The battle over accountability has many different skirmish lines. Private institutions like the University of Charleston are adapting to the marketplace. Public universities are warding off state action. State governments are talking about mandating assessment. In Washington, the great buzzing hive of associations seems, for now, to have successfully swarmed its adversary. After the commission published its report, Spellings convened a “negotiated rule-making” process. She wanted, among other things, to ensure that regional accrediting agencies demand that the institutions they accredit use objective outcome measurements. This was deemed an unprecedented attack on the autonomy of accrediting agencies and universities. Both turned to their friends in Congress. And in late May, just days before the rule-making process on accreditation was to conclude, Senator Lamar Alexander, Republican of Tennessee, former secretary of education and ranking minority member on the Health, Education, Labor and Pensions Committee, accused the Bush administration of “proposing to restrict autonomy, choice and competition.” Alexander wrote to Spellings, telling her to leave these thorny issues to Congress. Spellings promptly complied. “Congress,” says the crusty Charles Miller, “is in the thrall of the academy.”

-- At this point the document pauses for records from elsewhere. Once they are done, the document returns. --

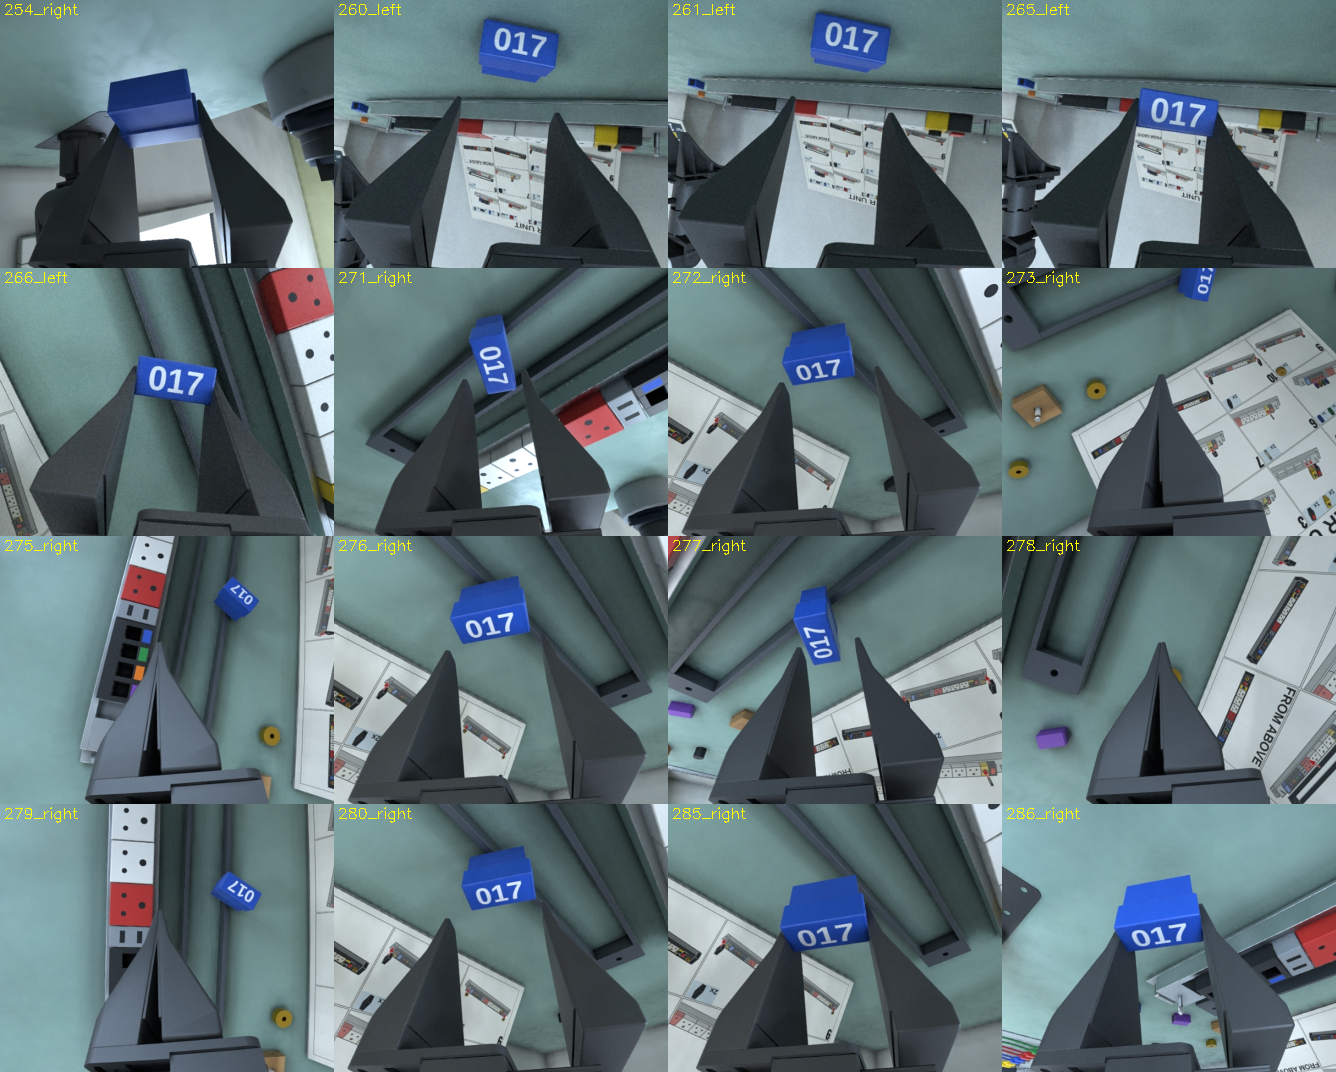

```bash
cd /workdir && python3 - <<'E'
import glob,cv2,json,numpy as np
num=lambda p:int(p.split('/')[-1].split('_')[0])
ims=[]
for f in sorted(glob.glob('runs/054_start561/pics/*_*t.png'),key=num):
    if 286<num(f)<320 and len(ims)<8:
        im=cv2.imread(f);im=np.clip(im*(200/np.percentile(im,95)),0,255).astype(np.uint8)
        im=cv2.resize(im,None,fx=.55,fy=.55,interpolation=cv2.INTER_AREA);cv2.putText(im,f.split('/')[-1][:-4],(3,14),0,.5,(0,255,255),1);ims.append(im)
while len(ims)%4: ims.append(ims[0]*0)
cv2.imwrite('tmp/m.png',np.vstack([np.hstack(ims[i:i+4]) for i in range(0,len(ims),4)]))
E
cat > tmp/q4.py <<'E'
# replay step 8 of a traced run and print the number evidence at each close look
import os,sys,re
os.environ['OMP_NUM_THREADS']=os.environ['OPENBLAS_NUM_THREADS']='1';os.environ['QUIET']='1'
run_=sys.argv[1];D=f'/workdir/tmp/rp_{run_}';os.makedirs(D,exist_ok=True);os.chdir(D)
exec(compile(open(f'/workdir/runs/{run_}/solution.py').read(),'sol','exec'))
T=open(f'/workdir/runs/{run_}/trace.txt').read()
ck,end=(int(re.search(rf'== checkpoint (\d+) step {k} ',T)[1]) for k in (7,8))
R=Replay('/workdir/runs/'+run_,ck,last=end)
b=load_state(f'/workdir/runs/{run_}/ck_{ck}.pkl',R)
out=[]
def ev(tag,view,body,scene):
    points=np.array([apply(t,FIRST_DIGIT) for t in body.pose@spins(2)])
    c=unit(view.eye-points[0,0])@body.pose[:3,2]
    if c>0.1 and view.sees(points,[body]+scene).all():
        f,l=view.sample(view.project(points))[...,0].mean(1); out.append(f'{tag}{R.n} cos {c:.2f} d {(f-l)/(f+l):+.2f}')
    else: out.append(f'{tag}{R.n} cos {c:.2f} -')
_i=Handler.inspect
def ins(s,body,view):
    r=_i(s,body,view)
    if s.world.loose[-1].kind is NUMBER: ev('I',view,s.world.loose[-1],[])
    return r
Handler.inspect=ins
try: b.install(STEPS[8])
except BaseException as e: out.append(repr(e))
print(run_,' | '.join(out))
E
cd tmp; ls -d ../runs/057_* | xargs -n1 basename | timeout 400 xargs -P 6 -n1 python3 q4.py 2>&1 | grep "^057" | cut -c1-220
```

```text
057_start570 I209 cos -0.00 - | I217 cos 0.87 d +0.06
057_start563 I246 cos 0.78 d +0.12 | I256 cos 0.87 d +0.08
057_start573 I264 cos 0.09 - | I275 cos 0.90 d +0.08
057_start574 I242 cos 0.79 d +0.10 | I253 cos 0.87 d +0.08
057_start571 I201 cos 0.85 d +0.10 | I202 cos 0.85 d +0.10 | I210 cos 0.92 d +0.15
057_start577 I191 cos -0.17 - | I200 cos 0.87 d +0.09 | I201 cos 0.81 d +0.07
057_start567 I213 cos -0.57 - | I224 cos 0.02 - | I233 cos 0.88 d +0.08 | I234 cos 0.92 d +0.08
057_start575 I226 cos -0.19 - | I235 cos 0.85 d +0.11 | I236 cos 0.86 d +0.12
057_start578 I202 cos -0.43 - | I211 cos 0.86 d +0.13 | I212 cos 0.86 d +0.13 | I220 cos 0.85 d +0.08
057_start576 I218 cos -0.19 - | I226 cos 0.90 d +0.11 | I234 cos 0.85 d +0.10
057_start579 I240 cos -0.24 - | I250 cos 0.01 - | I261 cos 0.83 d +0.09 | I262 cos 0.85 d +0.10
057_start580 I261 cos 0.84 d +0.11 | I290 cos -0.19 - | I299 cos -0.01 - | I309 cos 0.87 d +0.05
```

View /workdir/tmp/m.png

That grip is bound to weaken. The self-accountability of our system of higher education is grounded in the optional nature of college attendance. But college isn’t really optional any longer. The economic value of higher education, on both the individual and the national levels, has given the public a stake in outcomes not so different from the stake it has in the public schools. Even private institutions, in this regard, are quasi-public entities. Almost 25 years ago, Margaret Spellings points out, the report known as “A Nation at Risk” provoked a national discussion about education that has not yet subsided. “I think,” she says, “that’s what has been precipitated” by her own report. “It’s only just begun.”